Andy's chief sponsor is Billabong, one of the largest, most mainstream companies in the business. Andy has short hair, wears a watch and appears in magazines wearing sweaters you might see in a Vassar courtyard. He's spending this season in a rental house along the Pipeline shore, living with other pros and friends. It's a surprisingly well-kept home, with high wooden ceilings and boxes of laundry detergent stacked neatly by the washer. In the evenings Andy likes to drink beer on the porch and watch the waves roll in, though he won't drink on the night before a competition. A sign by the door asks visitors to take off their shoes before they come in ("We don't like to get sand in there," Andy explains), and the hosts consider it good form for a guest to greet their pet rabbit, Shelby, who lives in a large, clean cage.

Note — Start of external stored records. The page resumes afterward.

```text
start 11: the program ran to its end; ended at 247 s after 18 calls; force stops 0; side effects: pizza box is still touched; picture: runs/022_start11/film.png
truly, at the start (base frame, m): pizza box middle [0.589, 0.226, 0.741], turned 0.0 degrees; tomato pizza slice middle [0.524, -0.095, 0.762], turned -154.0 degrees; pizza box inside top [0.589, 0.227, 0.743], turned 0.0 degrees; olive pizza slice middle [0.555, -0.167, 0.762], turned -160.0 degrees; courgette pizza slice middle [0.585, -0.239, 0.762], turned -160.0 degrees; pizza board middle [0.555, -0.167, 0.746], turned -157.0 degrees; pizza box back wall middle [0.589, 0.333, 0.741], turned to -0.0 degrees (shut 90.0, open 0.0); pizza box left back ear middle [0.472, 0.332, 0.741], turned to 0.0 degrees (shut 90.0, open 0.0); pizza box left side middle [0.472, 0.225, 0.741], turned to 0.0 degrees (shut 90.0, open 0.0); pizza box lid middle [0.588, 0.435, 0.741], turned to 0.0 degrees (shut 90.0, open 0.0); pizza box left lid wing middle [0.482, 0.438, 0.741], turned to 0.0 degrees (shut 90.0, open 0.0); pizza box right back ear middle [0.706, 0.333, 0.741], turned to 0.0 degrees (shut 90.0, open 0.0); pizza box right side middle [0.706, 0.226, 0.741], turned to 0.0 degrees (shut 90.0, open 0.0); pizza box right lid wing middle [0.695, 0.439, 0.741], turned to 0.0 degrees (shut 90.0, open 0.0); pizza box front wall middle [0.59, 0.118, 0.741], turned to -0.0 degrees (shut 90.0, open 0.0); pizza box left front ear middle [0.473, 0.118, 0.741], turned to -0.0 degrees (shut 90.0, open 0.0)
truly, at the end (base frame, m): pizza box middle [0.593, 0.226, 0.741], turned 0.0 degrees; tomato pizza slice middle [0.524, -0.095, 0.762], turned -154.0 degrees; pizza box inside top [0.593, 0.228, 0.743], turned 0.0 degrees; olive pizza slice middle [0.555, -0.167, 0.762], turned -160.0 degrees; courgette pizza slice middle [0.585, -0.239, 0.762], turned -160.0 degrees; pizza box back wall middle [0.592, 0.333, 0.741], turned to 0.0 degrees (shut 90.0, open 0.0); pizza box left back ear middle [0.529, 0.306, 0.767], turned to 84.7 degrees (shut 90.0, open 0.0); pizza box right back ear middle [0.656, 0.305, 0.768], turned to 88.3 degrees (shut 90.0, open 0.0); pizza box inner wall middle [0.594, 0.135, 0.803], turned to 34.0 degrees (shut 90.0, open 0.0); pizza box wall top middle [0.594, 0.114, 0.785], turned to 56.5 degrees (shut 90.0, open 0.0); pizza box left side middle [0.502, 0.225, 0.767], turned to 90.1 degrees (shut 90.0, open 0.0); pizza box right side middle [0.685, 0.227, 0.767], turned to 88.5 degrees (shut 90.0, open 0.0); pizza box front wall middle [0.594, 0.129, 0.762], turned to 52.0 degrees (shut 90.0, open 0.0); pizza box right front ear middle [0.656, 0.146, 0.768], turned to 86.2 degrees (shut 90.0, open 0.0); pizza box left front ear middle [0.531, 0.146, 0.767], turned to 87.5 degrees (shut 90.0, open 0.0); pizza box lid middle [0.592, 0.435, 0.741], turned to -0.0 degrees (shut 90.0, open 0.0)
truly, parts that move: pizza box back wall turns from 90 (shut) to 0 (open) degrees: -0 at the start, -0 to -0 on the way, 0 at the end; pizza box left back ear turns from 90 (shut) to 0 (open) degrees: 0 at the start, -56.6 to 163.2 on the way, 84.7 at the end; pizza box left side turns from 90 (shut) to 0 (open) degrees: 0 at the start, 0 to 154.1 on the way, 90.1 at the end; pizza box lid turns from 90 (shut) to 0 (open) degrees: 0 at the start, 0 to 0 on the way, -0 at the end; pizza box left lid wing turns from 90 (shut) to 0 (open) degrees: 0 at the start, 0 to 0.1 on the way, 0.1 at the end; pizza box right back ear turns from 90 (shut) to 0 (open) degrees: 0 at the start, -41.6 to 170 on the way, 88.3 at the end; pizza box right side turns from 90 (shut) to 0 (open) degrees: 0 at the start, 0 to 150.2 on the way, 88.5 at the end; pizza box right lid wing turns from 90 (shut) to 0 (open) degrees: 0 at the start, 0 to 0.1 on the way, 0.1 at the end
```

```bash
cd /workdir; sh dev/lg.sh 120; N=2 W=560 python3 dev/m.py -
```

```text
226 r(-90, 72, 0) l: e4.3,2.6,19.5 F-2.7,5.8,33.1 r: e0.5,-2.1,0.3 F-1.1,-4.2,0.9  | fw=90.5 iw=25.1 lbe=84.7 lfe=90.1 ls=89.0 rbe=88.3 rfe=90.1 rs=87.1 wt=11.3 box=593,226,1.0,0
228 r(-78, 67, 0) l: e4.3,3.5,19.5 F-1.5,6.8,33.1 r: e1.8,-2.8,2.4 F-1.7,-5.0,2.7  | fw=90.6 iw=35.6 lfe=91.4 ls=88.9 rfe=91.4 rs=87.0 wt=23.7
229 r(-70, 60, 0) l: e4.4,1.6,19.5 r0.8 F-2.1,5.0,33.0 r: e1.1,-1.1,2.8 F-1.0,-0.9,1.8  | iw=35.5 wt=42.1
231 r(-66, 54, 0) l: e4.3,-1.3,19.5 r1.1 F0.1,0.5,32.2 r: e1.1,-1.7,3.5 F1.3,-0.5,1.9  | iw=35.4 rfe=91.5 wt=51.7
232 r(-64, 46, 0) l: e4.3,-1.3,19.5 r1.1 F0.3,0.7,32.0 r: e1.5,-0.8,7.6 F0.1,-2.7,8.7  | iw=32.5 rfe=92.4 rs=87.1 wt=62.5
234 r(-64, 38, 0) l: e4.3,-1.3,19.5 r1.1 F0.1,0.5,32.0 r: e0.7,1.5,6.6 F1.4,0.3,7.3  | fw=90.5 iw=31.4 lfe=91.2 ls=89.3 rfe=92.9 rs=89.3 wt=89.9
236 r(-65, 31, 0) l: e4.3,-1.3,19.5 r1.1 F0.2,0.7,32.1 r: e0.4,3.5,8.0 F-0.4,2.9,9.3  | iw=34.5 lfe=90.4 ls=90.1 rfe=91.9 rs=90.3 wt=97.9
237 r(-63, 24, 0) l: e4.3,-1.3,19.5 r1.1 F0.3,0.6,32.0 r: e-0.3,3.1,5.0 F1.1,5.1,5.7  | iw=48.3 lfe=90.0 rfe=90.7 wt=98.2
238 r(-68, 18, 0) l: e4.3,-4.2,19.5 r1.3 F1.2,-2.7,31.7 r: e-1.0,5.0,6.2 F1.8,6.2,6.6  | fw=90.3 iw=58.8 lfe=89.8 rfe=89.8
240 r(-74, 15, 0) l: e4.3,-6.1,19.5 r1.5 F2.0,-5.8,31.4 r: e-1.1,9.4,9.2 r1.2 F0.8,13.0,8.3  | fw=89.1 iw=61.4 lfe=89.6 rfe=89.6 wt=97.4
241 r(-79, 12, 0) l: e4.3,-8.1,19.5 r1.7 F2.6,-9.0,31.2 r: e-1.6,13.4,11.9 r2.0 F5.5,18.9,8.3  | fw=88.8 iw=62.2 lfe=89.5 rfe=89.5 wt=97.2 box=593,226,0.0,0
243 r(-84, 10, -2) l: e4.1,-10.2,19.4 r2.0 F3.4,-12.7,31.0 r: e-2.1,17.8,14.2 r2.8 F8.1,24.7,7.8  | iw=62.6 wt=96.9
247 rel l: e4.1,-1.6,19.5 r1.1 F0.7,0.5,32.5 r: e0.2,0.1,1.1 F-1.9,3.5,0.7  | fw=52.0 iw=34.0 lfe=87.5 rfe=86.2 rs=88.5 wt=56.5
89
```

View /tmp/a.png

Bruce has long bangs, doesn't like timepieces and sports leather jackets in the fashion spreads. He is staying seven houses down from Andy, with his own motley group. A pet pig, Spam, saunters about the house. Broken things (chairs, glass, surfboards) litter the porch, and the sand scattered in the living room could fill a playground box. No time is regarded as better than the present for drinking alcohol, and Bruce, who lives in a windowless room, is known to sleep past 5 p.m. Bruce's primary sponsor is Volcom, a niche clothing company with the motto youth against establishment.

The brothers see each other almost every day. They'll meet in the surf, go to dinner with the boys, catch the same plane home for a holiday. "Look, Andy and I are genuinely different," says Bruce. "Sure there's some jealousy. But we both know there's no way either one of us would be where we are without the other. We both know that we're in this together."